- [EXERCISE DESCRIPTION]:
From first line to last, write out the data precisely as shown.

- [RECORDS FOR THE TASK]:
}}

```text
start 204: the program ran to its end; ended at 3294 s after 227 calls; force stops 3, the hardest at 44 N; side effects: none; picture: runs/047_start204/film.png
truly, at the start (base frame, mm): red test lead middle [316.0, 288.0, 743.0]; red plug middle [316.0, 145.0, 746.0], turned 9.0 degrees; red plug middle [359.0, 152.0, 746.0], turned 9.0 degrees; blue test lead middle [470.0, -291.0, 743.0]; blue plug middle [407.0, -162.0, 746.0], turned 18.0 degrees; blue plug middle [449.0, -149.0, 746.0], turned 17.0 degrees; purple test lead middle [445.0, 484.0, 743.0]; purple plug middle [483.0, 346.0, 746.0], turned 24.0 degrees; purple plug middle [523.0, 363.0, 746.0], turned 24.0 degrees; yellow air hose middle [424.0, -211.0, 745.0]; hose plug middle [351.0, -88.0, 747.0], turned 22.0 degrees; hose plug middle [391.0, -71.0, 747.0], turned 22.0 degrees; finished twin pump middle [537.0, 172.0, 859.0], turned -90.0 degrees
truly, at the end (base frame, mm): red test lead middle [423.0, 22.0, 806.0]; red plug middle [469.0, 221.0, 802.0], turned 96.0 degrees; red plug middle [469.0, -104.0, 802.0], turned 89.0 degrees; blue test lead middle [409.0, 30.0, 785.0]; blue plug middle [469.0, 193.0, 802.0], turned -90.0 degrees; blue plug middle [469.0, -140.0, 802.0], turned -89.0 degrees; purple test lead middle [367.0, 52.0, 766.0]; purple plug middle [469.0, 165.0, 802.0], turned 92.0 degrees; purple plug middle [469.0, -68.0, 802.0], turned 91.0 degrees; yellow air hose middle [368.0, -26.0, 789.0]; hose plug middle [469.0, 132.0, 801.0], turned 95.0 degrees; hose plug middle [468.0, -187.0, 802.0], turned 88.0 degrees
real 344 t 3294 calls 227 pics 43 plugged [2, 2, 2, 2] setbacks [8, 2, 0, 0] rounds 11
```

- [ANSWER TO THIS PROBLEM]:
}}

```text
start 204: the program ran to its end; ended at 3294 s after 227 calls; force stops 3, the hardest at 44 N; side effects: none; picture: runs/047_start204/film.png
truly, at the start (base frame, mm): red test lead middle [316.0, 288.0, 743.0]; red plug middle [316.0, 145.0, 746.0], turned 9.0 degrees; red plug middle [359.0, 152.0, 746.0], turned 9.0 degrees; blue test lead middle [470.0, -291.0, 743.0]; blue plug middle [407.0, -162.0, 746.0], turned 18.0 degrees; blue plug middle [449.0, -149.0, 746.0], turned 17.0 degrees; purple test lead middle [445.0, 484.0, 743.0]; purple plug middle [483.0, 346.0, 746.0], turned 24.0 degrees; purple plug middle [523.0, 363.0, 746.0], turned 24.0 degrees; yellow air hose middle [424.0, -211.0, 745.0]; hose plug middle [351.0, -88.0, 747.0], turned 22.0 degrees; hose plug middle [391.0, -71.0, 747.0], turned 22.0 degrees; finished twin pump middle [537.0, 172.0, 859.0], turned -90.0 degrees
truly, at the end (base frame, mm): red test lead middle [423.0, 22.0, 806.0]; red plug middle [469.0, 221.0, 802.0], turned 96.0 degrees; red plug middle [469.0, -104.0, 802.0], turned 89.0 degrees; blue test lead middle [409.0, 30.0, 785.0]; blue plug middle [469.0, 193.0, 802.0], turned -90.0 degrees; blue plug middle [469.0, -140.0, 802.0], turned -89.0 degrees; purple test lead middle [367.0, 52.0, 766.0]; purple plug middle [469.0, 165.0, 802.0], turned 92.0 degrees; purple plug middle [469.0, -68.0, 802.0], turned 91.0 degrees; yellow air hose middle [368.0, -26.0, 789.0]; hose plug middle [469.0, 132.0, 801.0], turned 95.0 degrees; hose plug middle [468.0, -187.0, 802.0], turned 88.0 degrees
real 344 t 3294 calls 227 pics 43 plugged [2, 2, 2, 2] setbacks [8, 2, 0, 0] rounds 11
```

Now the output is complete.